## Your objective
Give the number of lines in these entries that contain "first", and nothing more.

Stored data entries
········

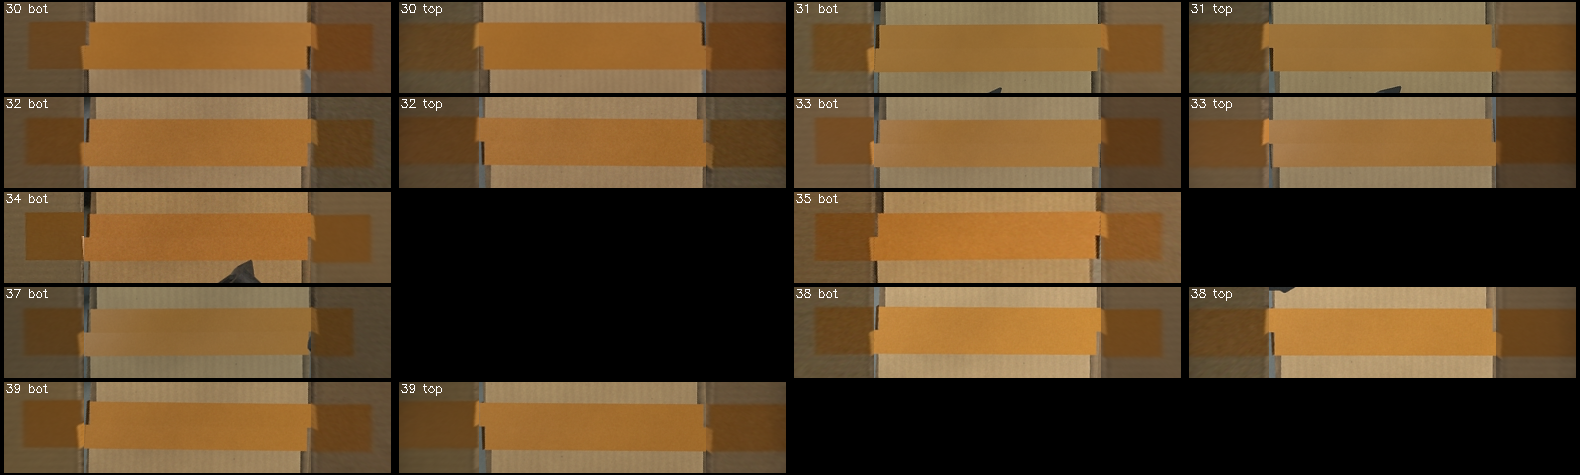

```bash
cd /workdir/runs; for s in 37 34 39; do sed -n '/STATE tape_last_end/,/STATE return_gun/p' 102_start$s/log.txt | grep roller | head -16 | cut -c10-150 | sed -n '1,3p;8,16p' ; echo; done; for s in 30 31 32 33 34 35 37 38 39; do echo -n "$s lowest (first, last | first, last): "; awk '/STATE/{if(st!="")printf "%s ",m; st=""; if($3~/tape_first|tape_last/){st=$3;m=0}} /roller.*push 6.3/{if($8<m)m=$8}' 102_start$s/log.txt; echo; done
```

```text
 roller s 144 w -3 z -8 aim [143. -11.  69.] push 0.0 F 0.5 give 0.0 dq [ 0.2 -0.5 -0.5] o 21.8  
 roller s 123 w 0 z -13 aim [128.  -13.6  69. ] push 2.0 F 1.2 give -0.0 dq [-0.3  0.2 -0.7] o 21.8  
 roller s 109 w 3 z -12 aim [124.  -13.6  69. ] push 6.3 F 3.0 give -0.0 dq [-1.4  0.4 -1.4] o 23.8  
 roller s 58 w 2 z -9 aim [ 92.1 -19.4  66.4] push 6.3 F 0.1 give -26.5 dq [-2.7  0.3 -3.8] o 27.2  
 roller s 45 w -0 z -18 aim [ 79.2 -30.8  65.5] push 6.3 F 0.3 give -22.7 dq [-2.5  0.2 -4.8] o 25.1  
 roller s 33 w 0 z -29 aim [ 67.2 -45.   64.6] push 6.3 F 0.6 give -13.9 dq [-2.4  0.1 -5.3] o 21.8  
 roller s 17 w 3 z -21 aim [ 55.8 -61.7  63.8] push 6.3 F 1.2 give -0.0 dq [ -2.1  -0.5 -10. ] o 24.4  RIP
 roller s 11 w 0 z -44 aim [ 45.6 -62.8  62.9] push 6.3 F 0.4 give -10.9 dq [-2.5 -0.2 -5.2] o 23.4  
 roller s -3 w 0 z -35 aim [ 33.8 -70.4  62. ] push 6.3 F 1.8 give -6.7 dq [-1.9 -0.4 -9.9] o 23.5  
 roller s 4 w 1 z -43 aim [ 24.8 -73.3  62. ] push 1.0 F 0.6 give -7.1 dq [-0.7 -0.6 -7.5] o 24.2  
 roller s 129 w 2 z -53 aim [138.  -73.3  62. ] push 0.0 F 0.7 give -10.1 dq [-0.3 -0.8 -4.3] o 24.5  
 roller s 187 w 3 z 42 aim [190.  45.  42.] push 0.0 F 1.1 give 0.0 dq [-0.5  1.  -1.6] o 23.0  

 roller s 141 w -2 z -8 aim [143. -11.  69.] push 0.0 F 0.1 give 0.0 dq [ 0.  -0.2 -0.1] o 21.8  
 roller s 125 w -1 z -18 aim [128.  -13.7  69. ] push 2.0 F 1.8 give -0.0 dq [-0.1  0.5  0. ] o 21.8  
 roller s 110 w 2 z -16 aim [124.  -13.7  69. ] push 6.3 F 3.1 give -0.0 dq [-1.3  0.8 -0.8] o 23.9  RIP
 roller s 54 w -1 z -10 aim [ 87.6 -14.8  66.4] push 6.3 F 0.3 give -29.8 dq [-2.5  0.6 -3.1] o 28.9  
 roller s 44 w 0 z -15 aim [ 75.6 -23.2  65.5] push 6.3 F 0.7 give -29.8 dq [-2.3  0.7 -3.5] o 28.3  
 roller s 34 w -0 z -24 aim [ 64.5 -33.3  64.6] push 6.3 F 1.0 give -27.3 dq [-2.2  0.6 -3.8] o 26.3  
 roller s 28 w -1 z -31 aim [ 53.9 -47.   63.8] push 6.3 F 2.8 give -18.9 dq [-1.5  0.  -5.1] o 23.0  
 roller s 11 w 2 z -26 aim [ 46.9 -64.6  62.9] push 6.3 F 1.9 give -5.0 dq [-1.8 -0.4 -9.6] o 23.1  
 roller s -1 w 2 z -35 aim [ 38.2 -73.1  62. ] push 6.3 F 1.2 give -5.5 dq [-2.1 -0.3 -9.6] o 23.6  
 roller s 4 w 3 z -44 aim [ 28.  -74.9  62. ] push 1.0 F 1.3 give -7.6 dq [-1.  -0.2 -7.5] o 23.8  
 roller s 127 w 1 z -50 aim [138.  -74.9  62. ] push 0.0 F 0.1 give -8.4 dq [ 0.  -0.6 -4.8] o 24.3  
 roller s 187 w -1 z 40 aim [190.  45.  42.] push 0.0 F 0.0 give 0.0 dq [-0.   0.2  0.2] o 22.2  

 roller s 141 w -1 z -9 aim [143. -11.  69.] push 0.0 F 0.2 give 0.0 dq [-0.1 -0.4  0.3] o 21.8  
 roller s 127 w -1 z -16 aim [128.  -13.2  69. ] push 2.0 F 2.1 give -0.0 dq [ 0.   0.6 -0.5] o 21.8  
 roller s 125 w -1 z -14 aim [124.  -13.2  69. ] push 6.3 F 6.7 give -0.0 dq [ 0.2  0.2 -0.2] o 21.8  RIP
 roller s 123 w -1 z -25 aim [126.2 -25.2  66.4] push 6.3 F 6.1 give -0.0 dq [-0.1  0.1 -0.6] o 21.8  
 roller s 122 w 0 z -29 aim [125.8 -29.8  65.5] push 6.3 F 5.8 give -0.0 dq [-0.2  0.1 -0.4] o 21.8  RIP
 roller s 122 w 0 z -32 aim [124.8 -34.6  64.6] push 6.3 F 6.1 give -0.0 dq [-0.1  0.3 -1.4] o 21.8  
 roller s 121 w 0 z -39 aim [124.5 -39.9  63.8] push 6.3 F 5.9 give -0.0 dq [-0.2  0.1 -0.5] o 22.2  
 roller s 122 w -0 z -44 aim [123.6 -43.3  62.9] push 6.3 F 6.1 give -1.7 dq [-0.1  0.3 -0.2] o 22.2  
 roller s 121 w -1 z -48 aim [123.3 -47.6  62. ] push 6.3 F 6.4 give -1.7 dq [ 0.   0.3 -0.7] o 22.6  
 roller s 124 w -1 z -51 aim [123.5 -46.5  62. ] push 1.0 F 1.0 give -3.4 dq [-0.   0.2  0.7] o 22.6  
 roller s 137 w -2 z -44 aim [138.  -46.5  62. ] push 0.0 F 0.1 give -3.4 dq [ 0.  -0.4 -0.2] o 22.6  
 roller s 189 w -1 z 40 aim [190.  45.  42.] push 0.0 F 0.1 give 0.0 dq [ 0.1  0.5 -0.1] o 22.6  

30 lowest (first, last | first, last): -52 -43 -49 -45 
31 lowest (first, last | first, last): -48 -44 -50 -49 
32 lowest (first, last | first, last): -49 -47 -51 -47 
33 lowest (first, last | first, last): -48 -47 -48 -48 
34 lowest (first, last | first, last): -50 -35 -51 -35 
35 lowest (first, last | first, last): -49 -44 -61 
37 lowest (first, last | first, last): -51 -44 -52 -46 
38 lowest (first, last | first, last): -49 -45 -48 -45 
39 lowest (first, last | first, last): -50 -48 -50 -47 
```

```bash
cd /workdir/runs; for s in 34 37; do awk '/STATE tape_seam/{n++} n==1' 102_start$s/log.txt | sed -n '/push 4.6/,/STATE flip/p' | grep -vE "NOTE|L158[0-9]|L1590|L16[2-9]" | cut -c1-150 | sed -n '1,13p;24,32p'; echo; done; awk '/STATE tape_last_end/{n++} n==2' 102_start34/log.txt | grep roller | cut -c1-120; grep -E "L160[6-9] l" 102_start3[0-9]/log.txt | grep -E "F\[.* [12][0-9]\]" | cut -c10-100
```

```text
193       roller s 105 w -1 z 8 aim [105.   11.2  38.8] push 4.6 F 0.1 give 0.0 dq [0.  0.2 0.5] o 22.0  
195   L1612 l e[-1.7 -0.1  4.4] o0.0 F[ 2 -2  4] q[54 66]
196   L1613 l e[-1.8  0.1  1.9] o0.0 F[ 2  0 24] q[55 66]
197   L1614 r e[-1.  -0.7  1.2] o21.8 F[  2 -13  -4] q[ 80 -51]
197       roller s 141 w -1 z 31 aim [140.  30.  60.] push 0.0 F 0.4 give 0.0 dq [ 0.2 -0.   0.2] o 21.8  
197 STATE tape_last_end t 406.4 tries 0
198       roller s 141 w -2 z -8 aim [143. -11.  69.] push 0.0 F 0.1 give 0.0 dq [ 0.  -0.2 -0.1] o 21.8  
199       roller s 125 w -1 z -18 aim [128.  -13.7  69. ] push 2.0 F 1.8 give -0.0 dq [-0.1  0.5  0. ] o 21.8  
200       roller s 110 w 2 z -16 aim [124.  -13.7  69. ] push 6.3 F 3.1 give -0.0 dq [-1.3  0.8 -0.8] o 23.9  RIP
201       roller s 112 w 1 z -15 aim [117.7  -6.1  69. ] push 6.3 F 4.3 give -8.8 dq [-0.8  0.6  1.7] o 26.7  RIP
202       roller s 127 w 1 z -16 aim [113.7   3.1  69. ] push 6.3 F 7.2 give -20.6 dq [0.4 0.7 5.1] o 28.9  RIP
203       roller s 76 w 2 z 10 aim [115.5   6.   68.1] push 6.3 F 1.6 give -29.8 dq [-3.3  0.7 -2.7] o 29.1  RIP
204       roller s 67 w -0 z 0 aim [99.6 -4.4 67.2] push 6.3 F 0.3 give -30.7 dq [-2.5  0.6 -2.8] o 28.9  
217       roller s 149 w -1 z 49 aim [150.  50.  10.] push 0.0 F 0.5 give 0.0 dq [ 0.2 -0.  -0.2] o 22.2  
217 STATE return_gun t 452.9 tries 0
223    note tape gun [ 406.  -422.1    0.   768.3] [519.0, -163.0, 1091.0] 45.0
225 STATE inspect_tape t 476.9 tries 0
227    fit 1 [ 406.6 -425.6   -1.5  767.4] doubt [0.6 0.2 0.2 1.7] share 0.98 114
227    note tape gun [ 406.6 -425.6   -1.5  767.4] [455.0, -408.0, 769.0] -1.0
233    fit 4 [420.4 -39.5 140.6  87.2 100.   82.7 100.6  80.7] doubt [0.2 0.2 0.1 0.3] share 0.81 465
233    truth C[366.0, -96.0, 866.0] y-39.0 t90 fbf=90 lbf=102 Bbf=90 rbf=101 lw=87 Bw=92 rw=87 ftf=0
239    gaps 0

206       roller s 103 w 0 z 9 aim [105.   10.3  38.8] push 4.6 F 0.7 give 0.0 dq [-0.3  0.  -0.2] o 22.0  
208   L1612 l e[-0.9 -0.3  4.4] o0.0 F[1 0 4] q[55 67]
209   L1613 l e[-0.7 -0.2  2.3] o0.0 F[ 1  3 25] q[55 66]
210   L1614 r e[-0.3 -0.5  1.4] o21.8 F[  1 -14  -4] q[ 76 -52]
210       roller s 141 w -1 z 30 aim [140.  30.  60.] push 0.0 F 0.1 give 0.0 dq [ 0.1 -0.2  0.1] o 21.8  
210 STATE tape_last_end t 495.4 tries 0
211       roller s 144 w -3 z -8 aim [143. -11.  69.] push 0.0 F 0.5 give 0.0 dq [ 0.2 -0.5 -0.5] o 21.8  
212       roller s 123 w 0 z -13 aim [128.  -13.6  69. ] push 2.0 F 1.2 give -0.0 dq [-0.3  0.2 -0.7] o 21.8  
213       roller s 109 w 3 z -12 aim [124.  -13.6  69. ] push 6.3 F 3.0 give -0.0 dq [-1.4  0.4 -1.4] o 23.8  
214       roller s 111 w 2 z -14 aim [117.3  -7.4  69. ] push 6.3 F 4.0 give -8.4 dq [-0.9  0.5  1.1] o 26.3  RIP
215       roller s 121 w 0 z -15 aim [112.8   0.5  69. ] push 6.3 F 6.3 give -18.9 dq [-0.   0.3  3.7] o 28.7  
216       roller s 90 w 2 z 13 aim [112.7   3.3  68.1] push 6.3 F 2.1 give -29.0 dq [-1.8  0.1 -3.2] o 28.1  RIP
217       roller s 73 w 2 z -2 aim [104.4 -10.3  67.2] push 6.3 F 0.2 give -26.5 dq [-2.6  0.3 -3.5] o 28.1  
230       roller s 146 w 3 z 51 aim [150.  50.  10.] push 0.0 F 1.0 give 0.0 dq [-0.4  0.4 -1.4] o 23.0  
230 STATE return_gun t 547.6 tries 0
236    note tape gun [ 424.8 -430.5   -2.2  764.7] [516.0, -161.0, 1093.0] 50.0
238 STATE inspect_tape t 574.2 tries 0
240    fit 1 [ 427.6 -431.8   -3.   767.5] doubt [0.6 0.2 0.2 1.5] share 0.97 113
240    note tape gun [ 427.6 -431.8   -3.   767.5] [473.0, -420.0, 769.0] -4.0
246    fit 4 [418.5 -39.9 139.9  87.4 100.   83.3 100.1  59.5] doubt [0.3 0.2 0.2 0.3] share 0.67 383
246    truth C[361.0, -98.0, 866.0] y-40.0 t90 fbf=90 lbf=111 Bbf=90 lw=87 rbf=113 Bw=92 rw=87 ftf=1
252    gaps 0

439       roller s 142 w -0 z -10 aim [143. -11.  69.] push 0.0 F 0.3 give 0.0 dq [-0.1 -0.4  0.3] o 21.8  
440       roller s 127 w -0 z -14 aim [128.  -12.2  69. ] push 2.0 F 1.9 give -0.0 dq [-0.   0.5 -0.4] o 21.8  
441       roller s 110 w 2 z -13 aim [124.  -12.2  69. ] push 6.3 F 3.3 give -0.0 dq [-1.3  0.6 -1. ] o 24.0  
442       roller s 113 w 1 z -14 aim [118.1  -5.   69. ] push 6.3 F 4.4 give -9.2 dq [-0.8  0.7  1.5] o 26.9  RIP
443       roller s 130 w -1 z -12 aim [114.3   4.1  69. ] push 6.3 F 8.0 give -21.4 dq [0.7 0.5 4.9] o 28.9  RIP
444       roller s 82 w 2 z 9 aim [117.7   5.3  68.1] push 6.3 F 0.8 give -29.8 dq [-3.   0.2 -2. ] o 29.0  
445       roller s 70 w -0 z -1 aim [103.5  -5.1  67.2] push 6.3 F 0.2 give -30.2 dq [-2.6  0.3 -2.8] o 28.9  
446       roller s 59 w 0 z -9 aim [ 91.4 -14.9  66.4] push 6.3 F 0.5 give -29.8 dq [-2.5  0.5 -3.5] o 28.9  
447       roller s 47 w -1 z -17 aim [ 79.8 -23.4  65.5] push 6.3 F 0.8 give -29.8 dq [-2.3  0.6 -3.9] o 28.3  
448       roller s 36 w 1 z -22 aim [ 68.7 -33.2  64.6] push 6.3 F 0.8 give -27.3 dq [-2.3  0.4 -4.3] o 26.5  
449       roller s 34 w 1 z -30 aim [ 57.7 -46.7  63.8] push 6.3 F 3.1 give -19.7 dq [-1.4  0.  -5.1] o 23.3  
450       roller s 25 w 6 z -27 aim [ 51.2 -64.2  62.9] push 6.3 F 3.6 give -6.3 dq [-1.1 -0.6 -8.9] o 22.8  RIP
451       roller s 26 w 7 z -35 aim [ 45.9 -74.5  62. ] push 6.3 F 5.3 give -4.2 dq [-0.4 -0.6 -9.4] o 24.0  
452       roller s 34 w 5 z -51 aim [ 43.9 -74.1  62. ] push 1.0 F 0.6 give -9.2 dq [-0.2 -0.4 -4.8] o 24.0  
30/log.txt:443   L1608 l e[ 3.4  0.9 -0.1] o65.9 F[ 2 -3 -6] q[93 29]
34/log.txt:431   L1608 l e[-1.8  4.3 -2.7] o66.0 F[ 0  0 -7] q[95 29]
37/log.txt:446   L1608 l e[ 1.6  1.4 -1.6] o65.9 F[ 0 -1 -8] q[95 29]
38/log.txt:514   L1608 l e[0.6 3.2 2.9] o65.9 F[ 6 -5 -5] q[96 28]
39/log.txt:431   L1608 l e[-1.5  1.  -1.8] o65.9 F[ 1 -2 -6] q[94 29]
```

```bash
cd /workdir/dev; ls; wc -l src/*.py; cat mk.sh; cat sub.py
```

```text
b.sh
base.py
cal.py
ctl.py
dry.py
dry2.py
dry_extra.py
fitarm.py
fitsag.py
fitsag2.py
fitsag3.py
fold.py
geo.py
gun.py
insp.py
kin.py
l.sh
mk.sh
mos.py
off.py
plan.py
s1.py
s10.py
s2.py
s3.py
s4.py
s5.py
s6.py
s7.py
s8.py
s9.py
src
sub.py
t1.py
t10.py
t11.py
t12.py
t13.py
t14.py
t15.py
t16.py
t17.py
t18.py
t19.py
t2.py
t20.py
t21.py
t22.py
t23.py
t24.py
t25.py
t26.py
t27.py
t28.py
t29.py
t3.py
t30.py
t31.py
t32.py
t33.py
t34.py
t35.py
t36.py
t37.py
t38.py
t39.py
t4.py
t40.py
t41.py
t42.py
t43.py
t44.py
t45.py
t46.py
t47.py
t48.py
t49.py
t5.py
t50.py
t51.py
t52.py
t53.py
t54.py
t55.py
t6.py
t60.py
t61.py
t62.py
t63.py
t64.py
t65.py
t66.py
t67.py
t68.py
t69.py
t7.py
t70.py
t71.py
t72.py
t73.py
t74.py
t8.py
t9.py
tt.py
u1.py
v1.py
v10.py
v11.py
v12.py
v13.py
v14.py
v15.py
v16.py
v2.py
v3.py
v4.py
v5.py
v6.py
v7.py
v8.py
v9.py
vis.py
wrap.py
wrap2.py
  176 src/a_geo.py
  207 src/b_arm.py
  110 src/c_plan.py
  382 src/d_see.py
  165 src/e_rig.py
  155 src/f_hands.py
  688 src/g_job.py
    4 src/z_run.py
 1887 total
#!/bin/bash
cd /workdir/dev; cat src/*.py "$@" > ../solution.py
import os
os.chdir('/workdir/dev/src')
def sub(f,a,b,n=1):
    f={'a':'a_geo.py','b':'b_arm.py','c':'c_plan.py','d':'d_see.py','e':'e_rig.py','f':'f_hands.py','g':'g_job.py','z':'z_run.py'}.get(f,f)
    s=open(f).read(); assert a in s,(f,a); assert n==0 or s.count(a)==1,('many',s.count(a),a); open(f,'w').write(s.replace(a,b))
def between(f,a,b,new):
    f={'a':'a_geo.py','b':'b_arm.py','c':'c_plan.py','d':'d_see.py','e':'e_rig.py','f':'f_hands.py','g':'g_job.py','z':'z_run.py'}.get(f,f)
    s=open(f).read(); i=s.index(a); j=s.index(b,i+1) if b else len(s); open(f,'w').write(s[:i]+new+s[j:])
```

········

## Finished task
10